Working Papers:

What Drives Stock Prices in a Bubble? 2023
with Weihua Chen and Donghui Shi

To shed light on the formation, expansion, and deflation of bubbles, we study how the cross section of stocks evolves during the 2015 Chinese stock market bubble. Using data on administrative account-level stock holdings covering a representative sample of 18 million retail investors and all institutional investors, we estimate a structural model of heterogeneous investor demand. The model allows us to attribute variation in stock returns to changing stock characteristics, changing investor preferences or beliefs, and the entrance of new investors. Improved stock fundamentals are initially key, accounting for 21% of the variance in cross-sectional stock returns during the formation of the bubble.

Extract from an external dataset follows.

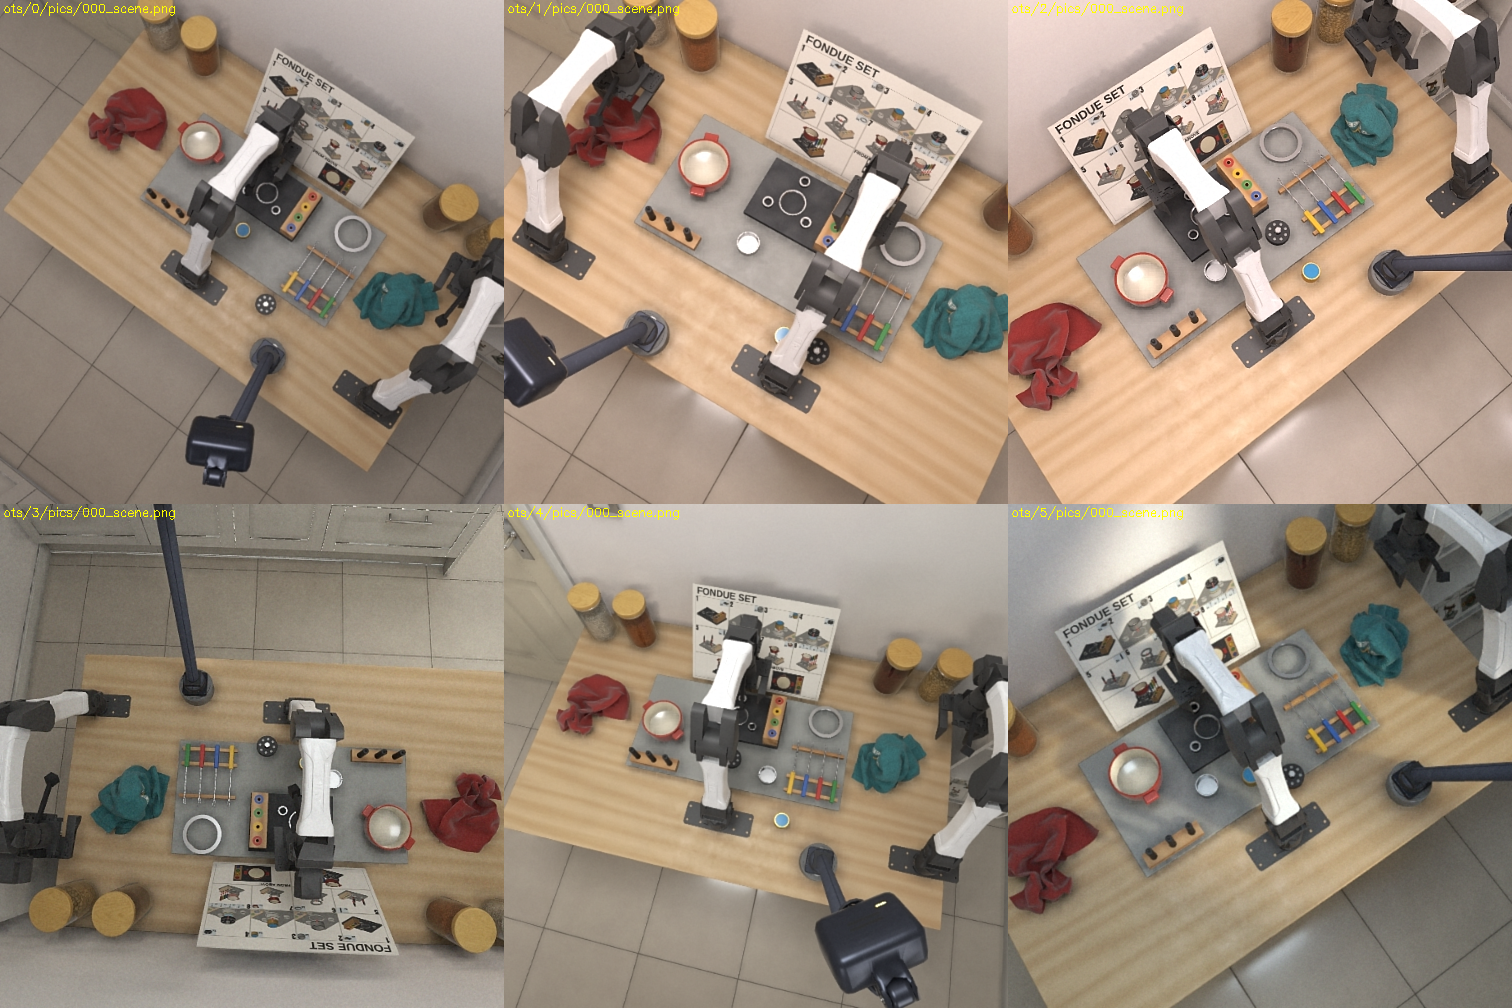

In the expansion phase of the bubble, the entrance of new investors plays an important role, explaining 43% of the cross-sectional variance during the phase. Finally, the deflation phase is characterized by shifts in preferences or beliefs among existing retail investors, accounting for 25% of the cross-sectional variance in the period. We highlight the ways in which our structural model quantifies the forces in Kindleberger (1978)’s classic narrative.

 

Who Chases Returns? Evidence from the Chinese Stock Market, 2022
with Weihua Chen and Donghui Shi

Using data on 18 million individual equity accounts, we study retail investors’ return-chasing behavior. We construct a new measure for an individual’s return chasing propensity (RCP). Less sophisticated investors tend to exhibit higher RCP. Investors with a one standard deviation higher RCP earn 5.6% lower yearly returns on average. At the stock level, we construct a measure for a stock’s return chasing ownership (RCO) by wealth-weighting its retail holders’ RCP. Stocks with the highest RCO suffer 10% lower yearly returns on average. Return chasing predicts both investor returns and stock returns more strongly than various other investor characteristics.

 

In Preparation:

The Salience of Superstars and Negative Firm Profitability in IPOs
with Yang You

We document that the average firm profitability of equity issuers in the U.S. declined from 2010 to 2022 despite the increase in market valuations for these firms. This pattern is consistent with investors over-extrapolating the chance of profit-losing firms becoming future superstars like Google and Amazon. Using natural language processing methods, we find that profit-losing firms are more likely to promote themselves as future superstars and use hot topics like “network” and “sharing platform” in their IPO prospectuses. We demonstrate the interactions between investors’ behavioral biases and firms’ strategic responses.